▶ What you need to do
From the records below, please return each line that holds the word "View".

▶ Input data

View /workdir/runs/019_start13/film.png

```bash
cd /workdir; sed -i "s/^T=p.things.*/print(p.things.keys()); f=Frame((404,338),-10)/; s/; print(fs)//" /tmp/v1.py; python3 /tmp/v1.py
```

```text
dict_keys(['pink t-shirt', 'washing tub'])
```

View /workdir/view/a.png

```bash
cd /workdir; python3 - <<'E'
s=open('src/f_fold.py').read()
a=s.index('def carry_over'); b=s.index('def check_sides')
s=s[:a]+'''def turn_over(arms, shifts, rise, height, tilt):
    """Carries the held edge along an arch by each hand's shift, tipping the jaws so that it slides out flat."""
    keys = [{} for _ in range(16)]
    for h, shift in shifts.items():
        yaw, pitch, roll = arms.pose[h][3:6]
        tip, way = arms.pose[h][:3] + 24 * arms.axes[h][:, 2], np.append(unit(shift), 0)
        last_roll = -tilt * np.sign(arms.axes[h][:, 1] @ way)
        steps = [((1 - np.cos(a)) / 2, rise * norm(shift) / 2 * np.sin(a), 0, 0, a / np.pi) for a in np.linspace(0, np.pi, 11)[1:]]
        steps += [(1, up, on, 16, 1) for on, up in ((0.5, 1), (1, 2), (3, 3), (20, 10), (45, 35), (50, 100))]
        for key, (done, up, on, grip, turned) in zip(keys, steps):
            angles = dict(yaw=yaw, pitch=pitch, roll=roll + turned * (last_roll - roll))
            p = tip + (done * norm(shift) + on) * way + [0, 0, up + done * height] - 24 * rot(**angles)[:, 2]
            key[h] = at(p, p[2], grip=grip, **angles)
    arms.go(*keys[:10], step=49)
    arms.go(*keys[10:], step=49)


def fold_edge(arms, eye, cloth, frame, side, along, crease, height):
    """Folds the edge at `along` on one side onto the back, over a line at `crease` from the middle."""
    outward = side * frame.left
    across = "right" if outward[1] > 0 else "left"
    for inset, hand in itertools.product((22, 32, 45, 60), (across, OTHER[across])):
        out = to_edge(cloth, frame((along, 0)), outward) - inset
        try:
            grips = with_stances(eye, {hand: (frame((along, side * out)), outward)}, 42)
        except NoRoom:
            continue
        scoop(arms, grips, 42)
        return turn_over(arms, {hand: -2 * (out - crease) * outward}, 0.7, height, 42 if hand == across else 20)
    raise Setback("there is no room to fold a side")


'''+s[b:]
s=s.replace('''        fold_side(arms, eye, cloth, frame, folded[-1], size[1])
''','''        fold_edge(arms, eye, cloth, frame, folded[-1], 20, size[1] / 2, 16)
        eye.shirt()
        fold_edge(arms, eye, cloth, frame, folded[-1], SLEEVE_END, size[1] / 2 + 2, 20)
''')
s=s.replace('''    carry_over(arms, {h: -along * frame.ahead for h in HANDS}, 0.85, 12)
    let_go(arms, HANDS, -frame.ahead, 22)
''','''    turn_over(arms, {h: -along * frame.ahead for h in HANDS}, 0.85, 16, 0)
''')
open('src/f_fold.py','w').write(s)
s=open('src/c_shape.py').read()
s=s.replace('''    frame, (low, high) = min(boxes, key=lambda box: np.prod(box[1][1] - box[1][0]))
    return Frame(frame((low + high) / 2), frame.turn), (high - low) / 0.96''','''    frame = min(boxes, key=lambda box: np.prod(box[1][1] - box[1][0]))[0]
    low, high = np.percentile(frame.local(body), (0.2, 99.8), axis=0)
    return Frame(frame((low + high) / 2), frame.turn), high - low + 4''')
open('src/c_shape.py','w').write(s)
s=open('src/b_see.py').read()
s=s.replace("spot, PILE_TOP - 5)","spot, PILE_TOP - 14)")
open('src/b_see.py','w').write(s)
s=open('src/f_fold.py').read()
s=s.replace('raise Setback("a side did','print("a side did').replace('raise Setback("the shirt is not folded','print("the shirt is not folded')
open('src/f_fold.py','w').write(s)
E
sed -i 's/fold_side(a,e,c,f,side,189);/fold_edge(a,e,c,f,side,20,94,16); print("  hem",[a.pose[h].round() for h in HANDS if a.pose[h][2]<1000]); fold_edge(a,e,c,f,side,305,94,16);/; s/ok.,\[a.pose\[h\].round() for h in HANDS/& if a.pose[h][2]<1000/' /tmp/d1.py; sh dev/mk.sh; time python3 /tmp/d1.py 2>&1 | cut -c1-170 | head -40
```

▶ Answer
View /workdir/runs/019_start13/film.png
View /workdir/view/a.png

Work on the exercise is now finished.